Unipi Neuron and Unipi 1.1 controllers are based on the Raspberry Pi computer that uses microSD memory cards as its memory storage. On Unipi e-shop, you can find three types of memory cards - pSLC, MLC and SLC. Each type offers different features and this article will tell you all the important info about their operation principle, mutual differences and biggest advantages.

How do memory cards work?

To describe the differences between the individual architectures, it is necessary to at least briefly explain the working principle of memory cards. Cards store data in memory blocks that consist of a network of memory cells. When data is written onto the card, an electric charge is stored in memory cells. This charge determines the cell’s logic state - 0 with the charge and 1 without it. In default state (a new card or erased memory block), all cells have logic state 1 and switch to state 0 during the data write. That means each memory block is erased during each rewrite.

pSLC memory card architecture can be described as a combination of MLC and SLC technologies (see below). From a technical point of view, the pSLC card is an MLC-type card whose memory cells emulate the SLC architecture by using only two outer logic states. That gives them up to five times the lifespan of MLC cards at the cost of reduced memory capacity while reducing the cost by up to 50% compared to SLC cards. On Unipi e-shop, the pSLC architecture is represented by the Swissbit S-46u card with 4GB capacity. 

4GB Swissbit S-46u pSLC memory card with an extended lifespan
-memory capacity: 4 GB
operating temperature: -25/+85°C
read performance: 46 MB/s
write performance: 41 MB/s
lifespan: up to 20 000 rewrites
an option to approximate the remaining lifespan
Display on e-shop


In MLC cards, each memory cell can have more logic states as it can contain two or more data bits. As a result, MLC cards can offer significantly higher memory capacity for a lower price. On the other hand, memory blocks are sensitive to memory cell wear, resulting in a lifespan of around 3000 rewrites. After the expiration of this lifespan, it is strongly recommended to replace the card with a new one. Among products offered by Unipi, the MLC architecture is represented by the Kingston SDC10G2 16GB card.

16GB Kingston SDC10G2 MLC memory card
- memory capacity: 16 GB
- operating temperature: -25/+85°C
- write performance: min. 10 MB/s
- read performance: 45 MB/s
- lifespan: up to 3000 rewrites
Display on e-shop


Memory cells of SLC cards can store only a single data bit and can have only two logic states (0/1). That reduces the memory capacity and increases the cost of SLC cards, but both of these disadvantages are compensated by significantly increased lifespan in the range of tens of thousands rewrites and an extended operating temperature range. On Unipi e-shop, the SLC architecture is represented by the Apacer industrial microSD 1 2GB card.

2GB Apacer Industrial microSD 1 SLC memory card
-memory capacity: 2 GB
operating temperature: -40/+85°C
write performance: max. 43 MB/s
read performance: max. 41 MB/s
lifespan: up to 60 000 rewrites
an option to approximate the remaining lifespan
Display on e-shop

Why is the choice of a suitable memory card important?

Aside from its architecture, the memory card’s lifespan is also influenced by its application.
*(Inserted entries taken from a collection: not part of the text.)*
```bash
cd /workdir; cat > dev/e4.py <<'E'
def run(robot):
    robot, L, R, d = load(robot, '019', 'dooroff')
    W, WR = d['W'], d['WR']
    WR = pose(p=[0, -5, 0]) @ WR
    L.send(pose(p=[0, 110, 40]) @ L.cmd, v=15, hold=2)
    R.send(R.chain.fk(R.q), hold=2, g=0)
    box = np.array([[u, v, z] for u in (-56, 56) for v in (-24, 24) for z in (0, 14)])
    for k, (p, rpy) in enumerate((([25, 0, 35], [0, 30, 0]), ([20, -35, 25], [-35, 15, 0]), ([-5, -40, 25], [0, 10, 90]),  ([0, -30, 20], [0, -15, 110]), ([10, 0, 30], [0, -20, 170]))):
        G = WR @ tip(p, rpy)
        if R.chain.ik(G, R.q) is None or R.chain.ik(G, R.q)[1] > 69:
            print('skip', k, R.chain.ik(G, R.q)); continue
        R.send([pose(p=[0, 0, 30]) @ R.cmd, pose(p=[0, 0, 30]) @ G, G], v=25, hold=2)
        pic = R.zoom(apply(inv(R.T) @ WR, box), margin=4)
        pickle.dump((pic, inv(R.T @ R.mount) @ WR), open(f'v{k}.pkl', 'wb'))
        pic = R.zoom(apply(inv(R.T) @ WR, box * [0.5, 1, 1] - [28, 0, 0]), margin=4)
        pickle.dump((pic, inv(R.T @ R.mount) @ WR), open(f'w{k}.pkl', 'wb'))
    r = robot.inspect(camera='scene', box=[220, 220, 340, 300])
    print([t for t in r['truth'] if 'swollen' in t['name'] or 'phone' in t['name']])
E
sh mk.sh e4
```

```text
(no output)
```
For example, using cheaper MLC cards in installations with frequent memory rewrites (typically storing data in a database) or high/low temperatures may result in notable lifespan decrease. Power outages during the data write can then cause instant data corruption or even total loss. Both SLC and pSLC cards are protected against such hazards. Based on these facts, we highly recommend considering the conditions the card will be used in and your expectations before the purchase.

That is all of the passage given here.